Moray Council has been trying to get an Asbo which would force Andrew Debidin to get rid of all but three of his pack, which live next to his caravan near Keith.
The council had claimed the sound of his animals barking, yelping and howling was causing or was likely to cause “alarm and distress” to his neighbours.
But Sheriff Susan Raeburn said that although the pack slept with him in the caravan, and he was “effectively the leader of the pack”, his neighbours had “unreasonably low tolerance or unreasonably high sensitivity” to his animals and lifestyle.
She defended Mr Debidin under Article 8 of the European Convention on Human Rights, which states that everyone has a right to respect for his private and family life.
Sheriff Raeburn said: “The law in relation to the understanding of and application of ‘human rights’ is evolving constantly. I hesitate to express an opinion as to whether the respondent’s chosen lifestyle falls within the legal definition of ‘family life’.
“I have absolutely no doubt that the respondent’s day to day routine at Woodhead Compound is, as a matter of fact, his family life. It is an unusual family life: by some it might, perhaps, be perceived to be unsavoury. Perception is not the same as reality. Misinformation distorts reality. The reality is that the respondent’s lifestyle at Woodhead Compound does not amount to anti-social behaviour.
“The respondent’s lifestyle choice is not ‘pro-social’ in the sense that for the respondent his community is his pack of dogs. In my view, however, the respondent’s lifestyle is deserving of respect whether or not it falls within the legal definition of ‘family life’ and in my considered opinion, there is no justification for interference with the respondent’s lifestyle.”
Neighbours first raised concerns about Mr Debidin’s dogs when they heard him moving into his Woodhead Compound in August 2006 with what they thought to be ‘a truck load of noisy turkeys’.

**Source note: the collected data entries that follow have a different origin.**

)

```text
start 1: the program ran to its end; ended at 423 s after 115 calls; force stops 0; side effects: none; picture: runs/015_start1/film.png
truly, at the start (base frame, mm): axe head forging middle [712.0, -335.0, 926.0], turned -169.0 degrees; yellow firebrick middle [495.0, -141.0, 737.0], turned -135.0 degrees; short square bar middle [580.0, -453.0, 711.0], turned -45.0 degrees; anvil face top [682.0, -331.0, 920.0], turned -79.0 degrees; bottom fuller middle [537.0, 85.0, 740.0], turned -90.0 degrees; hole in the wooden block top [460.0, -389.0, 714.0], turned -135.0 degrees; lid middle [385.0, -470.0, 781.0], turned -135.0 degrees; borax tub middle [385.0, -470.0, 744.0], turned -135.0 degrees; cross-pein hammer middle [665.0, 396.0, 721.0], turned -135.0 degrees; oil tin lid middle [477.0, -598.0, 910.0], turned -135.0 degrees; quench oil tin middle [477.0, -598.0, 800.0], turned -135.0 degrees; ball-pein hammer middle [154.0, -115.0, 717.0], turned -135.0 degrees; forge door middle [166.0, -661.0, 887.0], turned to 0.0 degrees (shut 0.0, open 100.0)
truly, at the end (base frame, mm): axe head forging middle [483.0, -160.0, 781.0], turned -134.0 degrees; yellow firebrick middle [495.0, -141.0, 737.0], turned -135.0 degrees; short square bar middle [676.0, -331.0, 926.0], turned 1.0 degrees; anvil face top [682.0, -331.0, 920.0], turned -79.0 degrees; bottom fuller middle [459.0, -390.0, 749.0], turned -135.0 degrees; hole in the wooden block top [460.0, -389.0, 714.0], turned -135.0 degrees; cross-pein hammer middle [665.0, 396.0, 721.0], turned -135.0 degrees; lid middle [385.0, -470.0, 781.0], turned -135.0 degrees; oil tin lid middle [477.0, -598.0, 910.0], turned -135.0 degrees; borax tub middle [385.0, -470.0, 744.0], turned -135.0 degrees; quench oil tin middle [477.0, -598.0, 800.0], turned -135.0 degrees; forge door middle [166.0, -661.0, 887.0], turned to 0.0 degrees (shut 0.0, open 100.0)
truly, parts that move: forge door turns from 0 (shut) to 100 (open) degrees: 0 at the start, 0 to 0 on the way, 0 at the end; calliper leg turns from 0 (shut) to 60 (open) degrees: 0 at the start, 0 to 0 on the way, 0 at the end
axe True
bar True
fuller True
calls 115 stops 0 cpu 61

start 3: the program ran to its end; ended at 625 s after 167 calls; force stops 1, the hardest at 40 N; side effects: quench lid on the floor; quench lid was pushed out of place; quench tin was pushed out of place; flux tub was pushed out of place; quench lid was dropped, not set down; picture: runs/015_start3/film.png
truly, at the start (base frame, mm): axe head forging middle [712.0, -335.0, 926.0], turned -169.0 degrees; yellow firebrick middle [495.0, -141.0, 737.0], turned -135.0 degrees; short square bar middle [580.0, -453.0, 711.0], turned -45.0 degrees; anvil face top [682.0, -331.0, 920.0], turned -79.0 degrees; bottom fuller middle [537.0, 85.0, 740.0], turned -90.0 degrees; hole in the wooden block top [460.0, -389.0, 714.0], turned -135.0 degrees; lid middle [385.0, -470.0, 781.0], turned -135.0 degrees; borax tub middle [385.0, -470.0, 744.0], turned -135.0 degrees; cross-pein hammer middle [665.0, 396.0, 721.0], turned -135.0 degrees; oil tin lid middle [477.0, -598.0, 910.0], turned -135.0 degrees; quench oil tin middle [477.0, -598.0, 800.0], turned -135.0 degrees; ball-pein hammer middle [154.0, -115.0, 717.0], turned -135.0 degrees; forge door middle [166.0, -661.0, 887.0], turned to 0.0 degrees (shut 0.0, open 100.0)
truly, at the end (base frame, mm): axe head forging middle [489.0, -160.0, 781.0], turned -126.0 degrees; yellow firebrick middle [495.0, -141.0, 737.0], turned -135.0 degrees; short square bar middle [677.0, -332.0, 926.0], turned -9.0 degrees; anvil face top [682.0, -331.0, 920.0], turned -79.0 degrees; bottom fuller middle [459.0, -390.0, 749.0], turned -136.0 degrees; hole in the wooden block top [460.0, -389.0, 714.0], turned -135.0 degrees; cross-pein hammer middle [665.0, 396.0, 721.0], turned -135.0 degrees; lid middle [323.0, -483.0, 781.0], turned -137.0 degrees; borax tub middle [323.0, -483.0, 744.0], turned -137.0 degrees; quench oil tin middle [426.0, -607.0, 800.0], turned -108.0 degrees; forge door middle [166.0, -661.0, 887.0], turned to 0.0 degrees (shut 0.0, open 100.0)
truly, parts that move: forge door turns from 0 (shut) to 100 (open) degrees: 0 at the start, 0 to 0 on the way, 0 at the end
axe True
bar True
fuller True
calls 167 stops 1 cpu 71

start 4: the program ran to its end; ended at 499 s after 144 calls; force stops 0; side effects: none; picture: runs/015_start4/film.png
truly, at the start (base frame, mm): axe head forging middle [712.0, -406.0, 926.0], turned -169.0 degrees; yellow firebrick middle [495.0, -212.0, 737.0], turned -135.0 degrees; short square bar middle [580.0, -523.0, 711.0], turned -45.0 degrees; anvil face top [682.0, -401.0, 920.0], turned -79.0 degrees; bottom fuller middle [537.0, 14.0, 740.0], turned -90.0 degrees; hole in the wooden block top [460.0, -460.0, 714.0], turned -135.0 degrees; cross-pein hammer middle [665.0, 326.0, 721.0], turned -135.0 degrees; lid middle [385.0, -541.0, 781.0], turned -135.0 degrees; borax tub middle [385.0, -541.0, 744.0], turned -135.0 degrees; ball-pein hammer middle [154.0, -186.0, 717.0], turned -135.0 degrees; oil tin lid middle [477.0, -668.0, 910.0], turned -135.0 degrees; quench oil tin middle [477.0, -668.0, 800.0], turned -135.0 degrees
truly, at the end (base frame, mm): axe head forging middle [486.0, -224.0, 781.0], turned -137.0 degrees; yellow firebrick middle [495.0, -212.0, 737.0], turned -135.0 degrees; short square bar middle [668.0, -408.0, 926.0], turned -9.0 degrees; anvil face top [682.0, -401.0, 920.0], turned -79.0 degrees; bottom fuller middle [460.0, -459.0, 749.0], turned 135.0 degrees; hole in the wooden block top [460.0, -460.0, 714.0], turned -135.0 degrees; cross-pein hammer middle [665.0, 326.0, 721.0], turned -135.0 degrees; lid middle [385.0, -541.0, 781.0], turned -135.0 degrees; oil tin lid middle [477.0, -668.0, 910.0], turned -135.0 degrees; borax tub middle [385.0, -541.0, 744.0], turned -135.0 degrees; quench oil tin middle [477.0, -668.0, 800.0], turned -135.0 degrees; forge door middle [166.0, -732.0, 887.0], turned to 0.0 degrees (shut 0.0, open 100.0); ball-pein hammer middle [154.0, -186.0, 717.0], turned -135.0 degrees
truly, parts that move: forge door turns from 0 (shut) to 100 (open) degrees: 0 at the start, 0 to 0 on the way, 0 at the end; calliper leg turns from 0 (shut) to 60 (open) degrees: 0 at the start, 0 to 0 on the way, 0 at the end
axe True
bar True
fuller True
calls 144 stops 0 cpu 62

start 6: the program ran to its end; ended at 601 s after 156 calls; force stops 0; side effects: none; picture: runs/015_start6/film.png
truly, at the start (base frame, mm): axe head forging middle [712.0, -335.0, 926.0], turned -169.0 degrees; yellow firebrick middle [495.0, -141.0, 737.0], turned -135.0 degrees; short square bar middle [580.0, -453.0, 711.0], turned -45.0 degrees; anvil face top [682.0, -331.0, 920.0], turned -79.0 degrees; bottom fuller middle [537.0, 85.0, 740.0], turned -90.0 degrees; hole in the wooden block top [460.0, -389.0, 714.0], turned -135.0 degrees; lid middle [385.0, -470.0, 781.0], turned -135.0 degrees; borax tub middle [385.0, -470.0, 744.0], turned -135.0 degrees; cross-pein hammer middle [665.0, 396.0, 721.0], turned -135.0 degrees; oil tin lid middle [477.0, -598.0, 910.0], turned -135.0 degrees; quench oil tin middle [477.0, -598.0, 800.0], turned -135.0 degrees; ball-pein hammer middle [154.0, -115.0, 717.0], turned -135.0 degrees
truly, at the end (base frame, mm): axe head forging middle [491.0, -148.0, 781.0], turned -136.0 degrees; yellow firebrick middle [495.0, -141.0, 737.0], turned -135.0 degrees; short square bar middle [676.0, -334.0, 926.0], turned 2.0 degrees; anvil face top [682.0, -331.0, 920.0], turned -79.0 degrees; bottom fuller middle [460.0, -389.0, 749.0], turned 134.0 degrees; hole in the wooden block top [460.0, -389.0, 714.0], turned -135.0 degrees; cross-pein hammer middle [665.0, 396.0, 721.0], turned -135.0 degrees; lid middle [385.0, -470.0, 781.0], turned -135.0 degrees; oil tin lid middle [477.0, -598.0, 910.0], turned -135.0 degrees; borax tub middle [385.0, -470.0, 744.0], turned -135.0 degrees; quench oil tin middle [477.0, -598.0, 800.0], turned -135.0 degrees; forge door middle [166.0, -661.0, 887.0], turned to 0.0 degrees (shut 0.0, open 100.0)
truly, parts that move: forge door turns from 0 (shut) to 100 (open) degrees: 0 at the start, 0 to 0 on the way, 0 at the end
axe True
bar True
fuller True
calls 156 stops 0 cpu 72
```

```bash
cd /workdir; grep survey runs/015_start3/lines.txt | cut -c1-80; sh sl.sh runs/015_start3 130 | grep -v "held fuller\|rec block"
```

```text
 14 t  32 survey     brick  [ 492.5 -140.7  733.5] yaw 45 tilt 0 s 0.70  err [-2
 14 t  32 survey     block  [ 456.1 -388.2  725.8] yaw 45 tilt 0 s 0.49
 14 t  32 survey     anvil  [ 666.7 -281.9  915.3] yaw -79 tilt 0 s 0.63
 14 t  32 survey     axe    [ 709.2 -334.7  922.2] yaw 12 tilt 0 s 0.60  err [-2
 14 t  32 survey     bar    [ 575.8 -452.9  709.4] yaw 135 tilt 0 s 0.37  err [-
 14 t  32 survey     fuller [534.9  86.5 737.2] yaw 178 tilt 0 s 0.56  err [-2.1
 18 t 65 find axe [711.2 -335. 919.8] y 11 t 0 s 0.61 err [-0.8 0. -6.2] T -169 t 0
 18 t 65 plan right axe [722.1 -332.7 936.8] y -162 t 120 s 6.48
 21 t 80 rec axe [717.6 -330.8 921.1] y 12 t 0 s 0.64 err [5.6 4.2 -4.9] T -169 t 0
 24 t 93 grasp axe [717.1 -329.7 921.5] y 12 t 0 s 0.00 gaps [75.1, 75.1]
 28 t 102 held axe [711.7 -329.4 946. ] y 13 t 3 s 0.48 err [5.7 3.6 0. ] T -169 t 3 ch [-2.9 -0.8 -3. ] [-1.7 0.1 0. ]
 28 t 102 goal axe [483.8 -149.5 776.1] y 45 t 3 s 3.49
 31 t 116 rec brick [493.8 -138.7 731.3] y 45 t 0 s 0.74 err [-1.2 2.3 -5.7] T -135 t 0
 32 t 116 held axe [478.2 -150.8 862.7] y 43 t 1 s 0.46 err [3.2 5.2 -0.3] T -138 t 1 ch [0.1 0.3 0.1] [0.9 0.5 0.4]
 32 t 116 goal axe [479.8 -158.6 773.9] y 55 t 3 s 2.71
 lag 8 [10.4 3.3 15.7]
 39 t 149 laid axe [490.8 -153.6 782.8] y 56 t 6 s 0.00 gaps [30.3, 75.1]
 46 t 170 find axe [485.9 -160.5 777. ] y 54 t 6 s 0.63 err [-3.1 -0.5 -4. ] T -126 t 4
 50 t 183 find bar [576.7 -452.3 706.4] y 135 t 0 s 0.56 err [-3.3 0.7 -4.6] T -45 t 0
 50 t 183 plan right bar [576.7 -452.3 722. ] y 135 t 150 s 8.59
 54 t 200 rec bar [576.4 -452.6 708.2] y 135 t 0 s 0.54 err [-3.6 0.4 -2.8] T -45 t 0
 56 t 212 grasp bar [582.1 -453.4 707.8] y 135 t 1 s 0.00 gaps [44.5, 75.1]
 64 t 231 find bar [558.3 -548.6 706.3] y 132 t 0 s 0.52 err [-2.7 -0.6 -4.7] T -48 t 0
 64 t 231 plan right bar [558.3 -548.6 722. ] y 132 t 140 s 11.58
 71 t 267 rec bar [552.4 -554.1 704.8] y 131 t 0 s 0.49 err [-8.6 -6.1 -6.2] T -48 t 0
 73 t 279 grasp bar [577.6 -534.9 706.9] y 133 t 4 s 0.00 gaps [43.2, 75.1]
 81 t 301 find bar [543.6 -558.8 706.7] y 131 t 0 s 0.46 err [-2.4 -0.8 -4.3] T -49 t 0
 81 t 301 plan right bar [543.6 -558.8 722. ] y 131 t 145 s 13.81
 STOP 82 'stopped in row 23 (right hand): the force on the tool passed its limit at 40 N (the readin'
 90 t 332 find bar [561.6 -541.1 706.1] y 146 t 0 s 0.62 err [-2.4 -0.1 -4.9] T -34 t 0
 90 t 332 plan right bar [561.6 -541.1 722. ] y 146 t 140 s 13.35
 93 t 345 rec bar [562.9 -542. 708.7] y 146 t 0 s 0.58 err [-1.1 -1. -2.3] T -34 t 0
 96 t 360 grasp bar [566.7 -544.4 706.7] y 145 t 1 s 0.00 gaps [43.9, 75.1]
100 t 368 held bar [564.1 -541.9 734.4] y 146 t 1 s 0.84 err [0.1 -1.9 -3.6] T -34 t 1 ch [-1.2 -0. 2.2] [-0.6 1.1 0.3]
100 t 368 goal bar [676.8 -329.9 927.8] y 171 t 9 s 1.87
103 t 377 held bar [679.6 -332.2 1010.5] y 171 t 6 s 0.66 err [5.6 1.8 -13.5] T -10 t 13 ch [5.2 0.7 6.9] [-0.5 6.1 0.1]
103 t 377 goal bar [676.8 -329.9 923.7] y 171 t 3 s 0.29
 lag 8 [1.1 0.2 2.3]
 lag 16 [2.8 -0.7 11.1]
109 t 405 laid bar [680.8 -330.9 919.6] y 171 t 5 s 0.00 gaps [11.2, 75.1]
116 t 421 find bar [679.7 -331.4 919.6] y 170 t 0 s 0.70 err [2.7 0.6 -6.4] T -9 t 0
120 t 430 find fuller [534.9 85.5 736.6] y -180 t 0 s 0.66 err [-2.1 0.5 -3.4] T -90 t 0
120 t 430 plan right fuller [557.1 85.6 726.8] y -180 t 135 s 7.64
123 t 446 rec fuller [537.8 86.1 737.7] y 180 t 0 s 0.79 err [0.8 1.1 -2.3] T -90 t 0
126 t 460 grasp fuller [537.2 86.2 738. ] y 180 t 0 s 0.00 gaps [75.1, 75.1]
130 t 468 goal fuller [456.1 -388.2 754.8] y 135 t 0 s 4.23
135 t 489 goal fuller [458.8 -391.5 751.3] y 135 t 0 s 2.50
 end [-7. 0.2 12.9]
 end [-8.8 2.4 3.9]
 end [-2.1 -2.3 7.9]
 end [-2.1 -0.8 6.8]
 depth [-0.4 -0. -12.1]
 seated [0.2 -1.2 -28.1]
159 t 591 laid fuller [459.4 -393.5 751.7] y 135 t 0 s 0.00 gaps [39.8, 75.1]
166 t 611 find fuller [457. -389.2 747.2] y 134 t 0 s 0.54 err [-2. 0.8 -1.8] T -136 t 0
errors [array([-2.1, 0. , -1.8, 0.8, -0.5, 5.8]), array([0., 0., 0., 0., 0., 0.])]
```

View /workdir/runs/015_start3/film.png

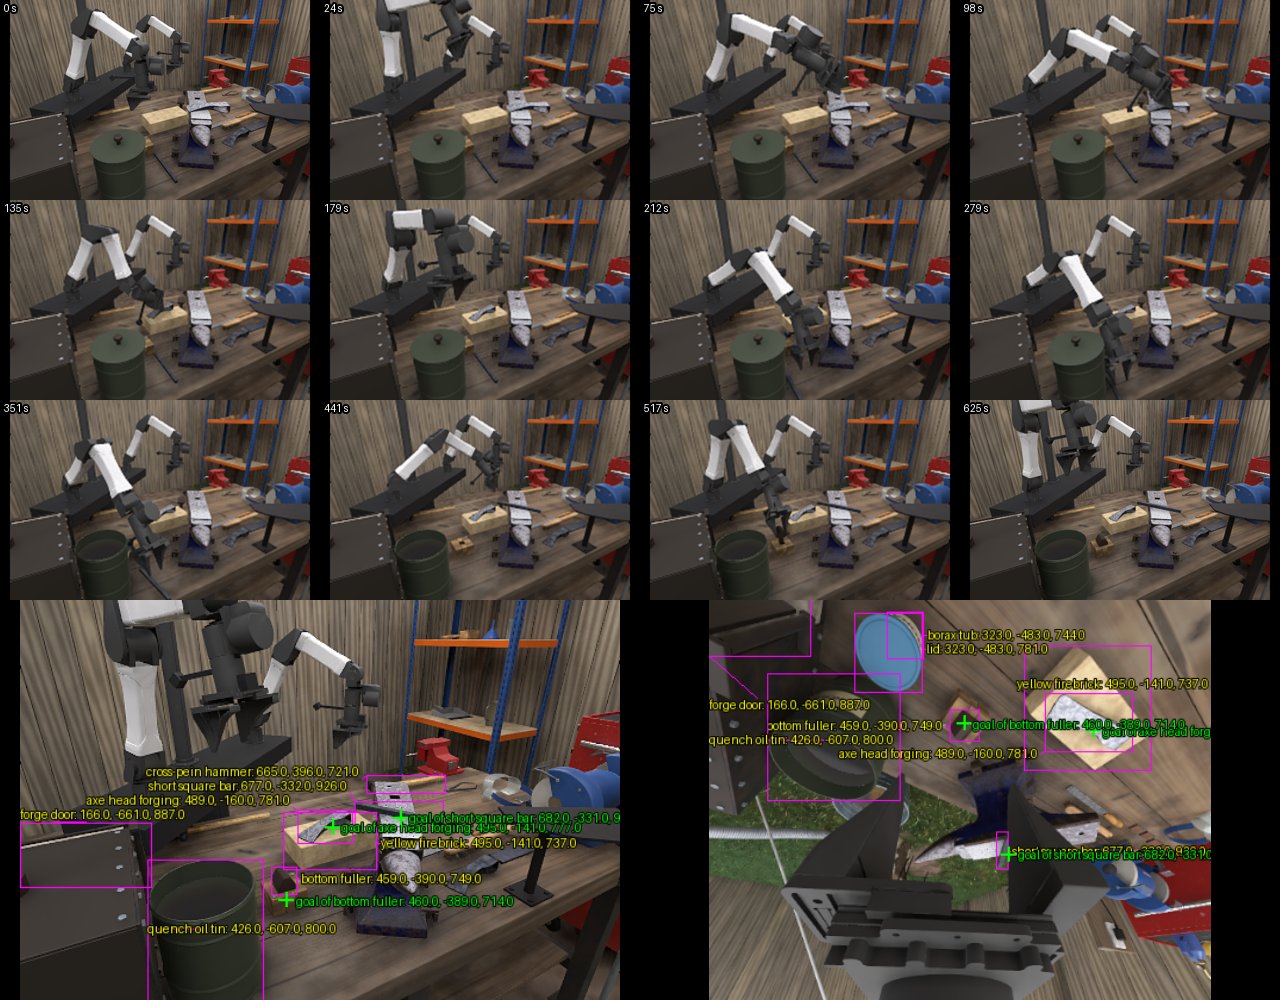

Following a formal complaint, Moray Council carried out an investigation into the noise and sent Mr Debidin a warning letter in February 2008, advising him that there was evidence to confirm the concerns were justified because his dogs continually barked at all times of day and night. The letter went on to say that no further action would be taken unless the council received more complaints.
Mr Debidin was then issued with a letter on behalf of the council’s Chief Legal Officer in April 2008, warning him that if he continued to allow his dogs to bark at an excessive level, the local authority would apply to the Sheriff Court for an Asbo against him. The application for an Asbo was lodged in August 2008.
Mr Debidin had received an Asbo prohibiting him from owning or keeping dogs for two years in 2005 when he lived at the Steading, Ardesier. Despite appealing the decision, he was told that he would have to remove the dogs from the property by August 2006.
Moray council leader Allan Wright said: “I am disappointed with the sheriff’s ruling and, quite frankly, find it difficult to comprehend.
“Moray Council was reacting to a plea from a number of our constituents about the noise and distress caused by this pack of dogs. We will always try to do what we feel necessary in the best interests of the people of Moray.
“For the sheriff to talk about a lifestyle that centres on a man being the leader of a pack of 47 large dogs and that his human rights entitle him to that lifestyle whatever the effect on neighbours is, for me, a clear demonstration of what is wrong with human rights legislation.
“This case has taken four years to conclude, far longer than we had anticipated although there were only eight witnesses. There will be a considerable taxpayer cost.”